The Remarkable Helen Keller (Weekend Blog Post)

(This blog post will remain here until Monday. For politics, please scroll down to the Open Thread just below)

Please take a few moments to watch Helen Keller With Famous People:


"Autumn" by Helen Keller:
Oh, what a glory doth the world put on
These peerless, perfect autumn days
There is a beautiful spirit of gladness everywhere.
The wooded waysides are luminous with brightly painted leaves;
The forest-trees with royal grace have donned
Their gorgeous autumn tapestries;
And even the rocks and fences are broidered
With ferns, sumachs and brilliantly tinted ivies.
But so exquisitely blended are the lights and shades
The golds, scarlets and purples, that no sense is wearied;
For God Himself ha painted the landscape.

The hillsides gleam with golden corn;
Apple and peach-trees bend beneath their burdens of golden fruit.
The golden-rods, too, are here, whole armies of them,
With waving plumes, resplendent with gold;
And about the wild grapes, purple and fair and full of sunshine,
The little birds southward going
Linger, like travelers at an Inn,
And sip the perfumed wine.
And far away the mountains against the blue sky stand
Calm and mysterious, like prophets of God,
Wrapped in purple mist.

But now a change o'er the bright and glorious sky has come
The threatening clouds stand still,
The silent skies are dark and solemn;
The mists of morning hide the golden face of day.
And a mysterious hand has stripped the trees;
And with rustle and whir the leaves descend,
And like little frightened birds
Lie trembling on the ground.
Bare and sad the forest-monarchs stand
Like kings of old, all their splendor swept away.

And down from his ice-bound realm in the North
Comes Winter, with snowy locks, and tear-drops frozen on his cheeks;
For he is the brother of Death, and acquainted with Sorrow.
Autumn sees him from afar,
And, as a child to her father runneth,
She to the protecting arms of kindly Winter fleeth;
And in his mantle of snow
Tenderly he folds her lovely form,
And on his breast she falls asleep
Ere yet the storm-winds have loosed their fury
Upon a white and silent world.

She sleeps unconscious of the sorrow that must be
And dreams perchance of sylvan music,
And the splendor that was, and will again be hers;
For Autumn dies not. 'Tis as the poet says:
"There is no Death.

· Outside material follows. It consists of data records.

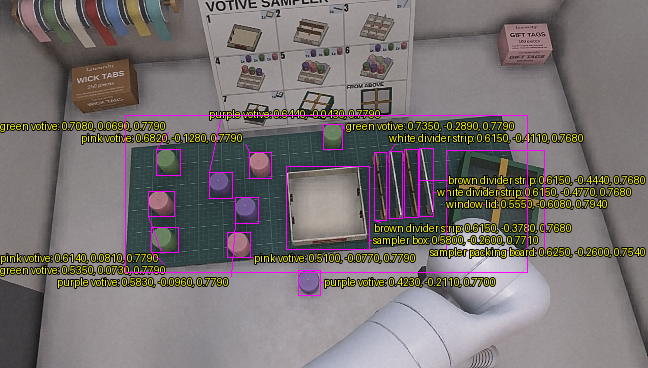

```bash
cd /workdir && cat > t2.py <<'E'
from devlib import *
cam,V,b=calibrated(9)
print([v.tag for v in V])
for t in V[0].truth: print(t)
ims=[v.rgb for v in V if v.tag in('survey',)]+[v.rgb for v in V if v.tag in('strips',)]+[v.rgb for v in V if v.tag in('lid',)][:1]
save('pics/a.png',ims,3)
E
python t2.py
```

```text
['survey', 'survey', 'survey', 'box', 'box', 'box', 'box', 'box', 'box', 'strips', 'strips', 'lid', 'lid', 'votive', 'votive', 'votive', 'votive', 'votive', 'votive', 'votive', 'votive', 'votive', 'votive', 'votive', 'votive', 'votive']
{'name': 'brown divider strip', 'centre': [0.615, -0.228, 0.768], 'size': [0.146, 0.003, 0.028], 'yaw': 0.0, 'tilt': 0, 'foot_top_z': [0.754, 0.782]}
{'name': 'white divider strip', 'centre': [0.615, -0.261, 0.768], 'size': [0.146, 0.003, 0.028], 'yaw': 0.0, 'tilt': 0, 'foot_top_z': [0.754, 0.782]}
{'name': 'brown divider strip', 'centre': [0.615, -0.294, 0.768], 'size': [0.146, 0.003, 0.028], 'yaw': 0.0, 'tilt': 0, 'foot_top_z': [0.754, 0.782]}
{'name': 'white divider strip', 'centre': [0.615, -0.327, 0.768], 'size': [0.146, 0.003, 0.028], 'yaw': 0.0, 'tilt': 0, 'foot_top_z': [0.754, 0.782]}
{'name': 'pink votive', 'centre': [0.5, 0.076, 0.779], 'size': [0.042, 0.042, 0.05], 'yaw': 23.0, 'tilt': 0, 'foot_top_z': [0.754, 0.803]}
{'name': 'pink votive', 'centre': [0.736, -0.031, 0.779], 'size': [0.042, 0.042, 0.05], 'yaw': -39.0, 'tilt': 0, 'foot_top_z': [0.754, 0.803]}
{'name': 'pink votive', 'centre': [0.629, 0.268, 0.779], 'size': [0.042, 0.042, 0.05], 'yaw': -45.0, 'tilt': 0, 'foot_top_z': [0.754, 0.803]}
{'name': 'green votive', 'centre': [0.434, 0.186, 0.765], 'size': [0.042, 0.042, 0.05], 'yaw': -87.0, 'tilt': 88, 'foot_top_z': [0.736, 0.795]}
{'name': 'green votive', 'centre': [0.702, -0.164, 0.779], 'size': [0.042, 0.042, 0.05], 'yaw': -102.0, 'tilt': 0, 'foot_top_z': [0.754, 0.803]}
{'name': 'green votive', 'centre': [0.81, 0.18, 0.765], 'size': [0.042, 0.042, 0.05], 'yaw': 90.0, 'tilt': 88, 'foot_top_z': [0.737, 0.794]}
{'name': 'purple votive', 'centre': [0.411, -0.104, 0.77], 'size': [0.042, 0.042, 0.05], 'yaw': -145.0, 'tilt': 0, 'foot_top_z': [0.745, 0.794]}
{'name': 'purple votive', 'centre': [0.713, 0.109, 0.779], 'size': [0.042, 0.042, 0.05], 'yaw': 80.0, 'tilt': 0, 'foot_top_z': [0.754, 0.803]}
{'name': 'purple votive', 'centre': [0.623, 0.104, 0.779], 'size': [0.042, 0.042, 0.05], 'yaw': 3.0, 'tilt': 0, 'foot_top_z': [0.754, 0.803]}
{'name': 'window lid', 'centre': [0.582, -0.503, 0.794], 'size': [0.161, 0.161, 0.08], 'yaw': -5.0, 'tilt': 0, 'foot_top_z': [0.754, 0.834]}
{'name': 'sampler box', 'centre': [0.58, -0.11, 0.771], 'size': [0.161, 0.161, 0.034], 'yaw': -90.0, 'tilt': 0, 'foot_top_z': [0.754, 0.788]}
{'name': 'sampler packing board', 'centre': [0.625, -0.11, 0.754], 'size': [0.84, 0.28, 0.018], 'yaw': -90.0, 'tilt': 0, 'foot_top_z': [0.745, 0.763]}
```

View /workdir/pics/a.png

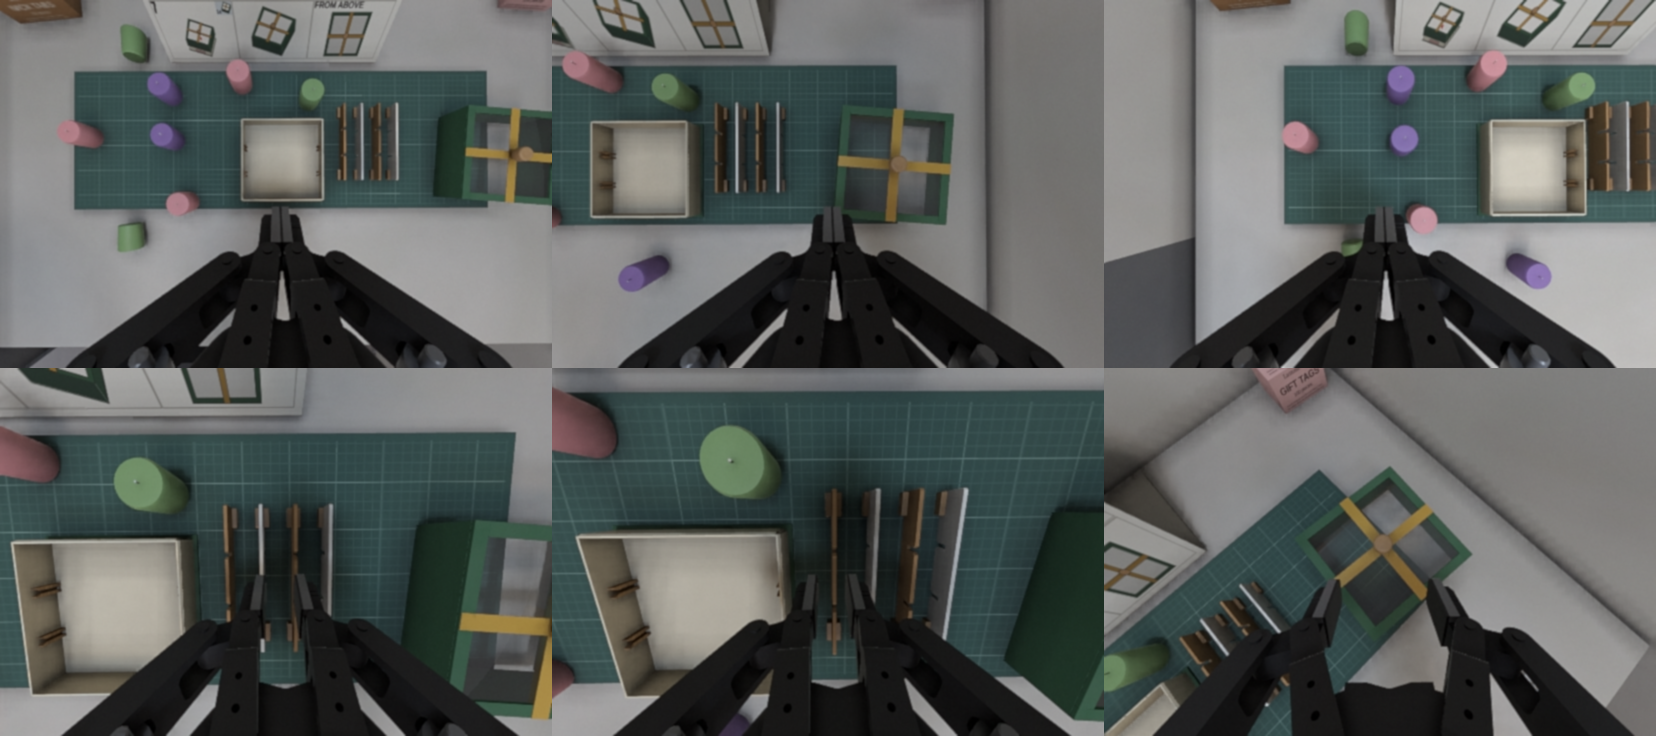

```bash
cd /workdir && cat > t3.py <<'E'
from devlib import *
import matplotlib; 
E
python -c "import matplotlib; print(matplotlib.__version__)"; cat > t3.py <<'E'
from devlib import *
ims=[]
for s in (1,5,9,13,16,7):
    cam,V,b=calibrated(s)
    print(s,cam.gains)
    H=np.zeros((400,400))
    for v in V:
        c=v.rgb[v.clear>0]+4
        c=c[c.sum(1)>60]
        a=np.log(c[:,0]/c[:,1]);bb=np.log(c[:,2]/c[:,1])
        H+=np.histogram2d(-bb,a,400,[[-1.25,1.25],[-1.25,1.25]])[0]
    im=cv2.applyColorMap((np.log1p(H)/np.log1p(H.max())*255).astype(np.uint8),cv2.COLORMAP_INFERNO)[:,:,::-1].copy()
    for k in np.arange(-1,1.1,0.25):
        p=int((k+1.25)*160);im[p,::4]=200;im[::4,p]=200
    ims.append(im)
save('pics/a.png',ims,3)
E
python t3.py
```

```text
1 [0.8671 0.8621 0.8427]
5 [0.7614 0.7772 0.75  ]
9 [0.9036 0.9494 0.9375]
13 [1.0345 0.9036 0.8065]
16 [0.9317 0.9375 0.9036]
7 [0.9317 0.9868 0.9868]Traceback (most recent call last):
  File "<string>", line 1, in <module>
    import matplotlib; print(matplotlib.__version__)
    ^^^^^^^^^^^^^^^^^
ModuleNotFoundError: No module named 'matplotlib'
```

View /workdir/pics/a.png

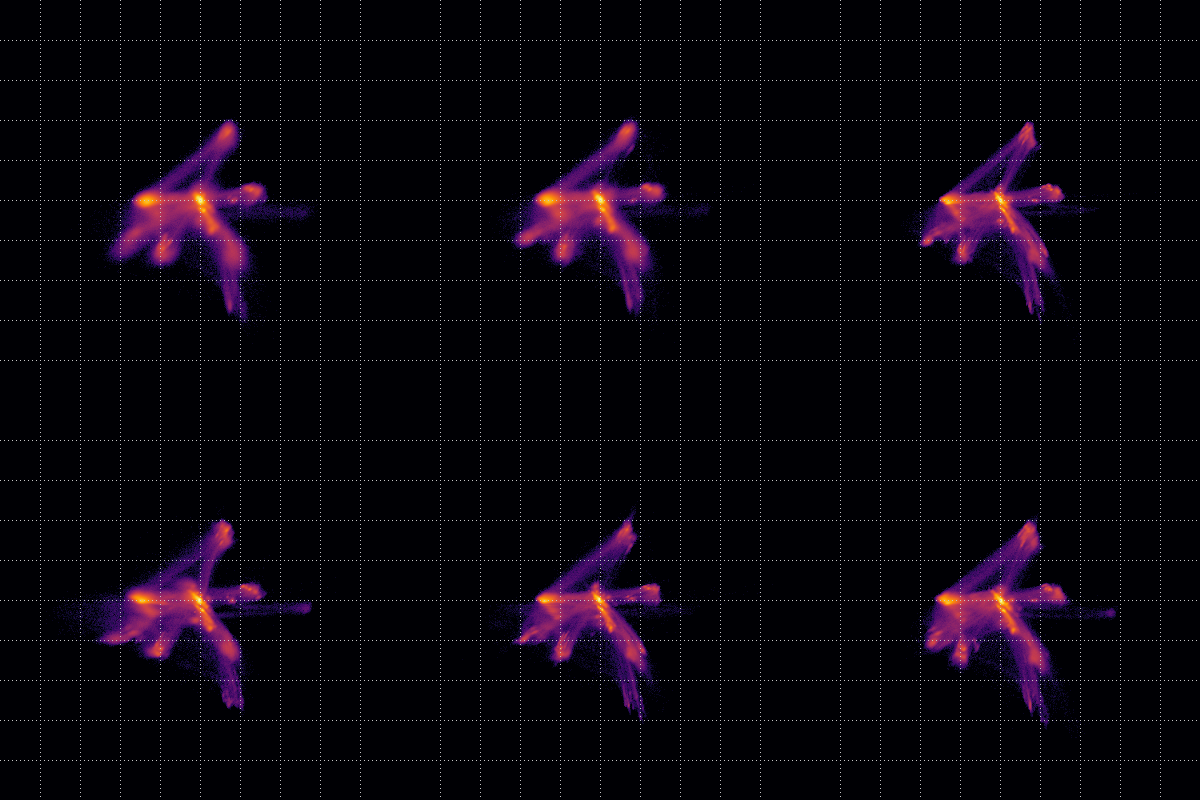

What seems so is transition."
All that is divine lives
In some nobler sphere, some fairer form.
Additional reading:

1.  Helen Keller's autobiography online (Scroll down and keep clicking "Next" to read this short work)

2.  About Helen Keller's autobiography

"Helen Keller" by Langston Hughes:
She,
In the dark,
Found light
Brighter than many ever see.
She,
Within herself,
Found loveliness,
Through the soul's own mastery.
And now the world receives
From her dower:
The message of the strength
Of inner power.
Some of Helen Keller's political views and political activism, rarely discussed today, were a different matter. For example:
"The few own the many because they possess the means of livelihood of all ... The country is governed for the richest, for the corporations, the bankers, the land speculators, and for the exploiters of labor. The majority of mankind are working people. So long as their fair demands—the ownership and control of their livelihoods—are set at naught, we can have neither men's rights nor women's rights. The majority of mankind is ground down by industrial oppression in order that the small remnant may live in ease." — Helen Keller, 1911

8 comments:

  1. Cover your eyes and stop up your ears...imagine that FOREVER? I used to teach about Keller at Preschool and would have the children blindfolded and holding their hands over their ears ... or having them feel the face and hair of a classmate to see if they'd know who it was. It shocked them, and it still shocks me, that this woman could do SO MUCH in complete darkness.
    Langston Hughes, however, could not have put it better.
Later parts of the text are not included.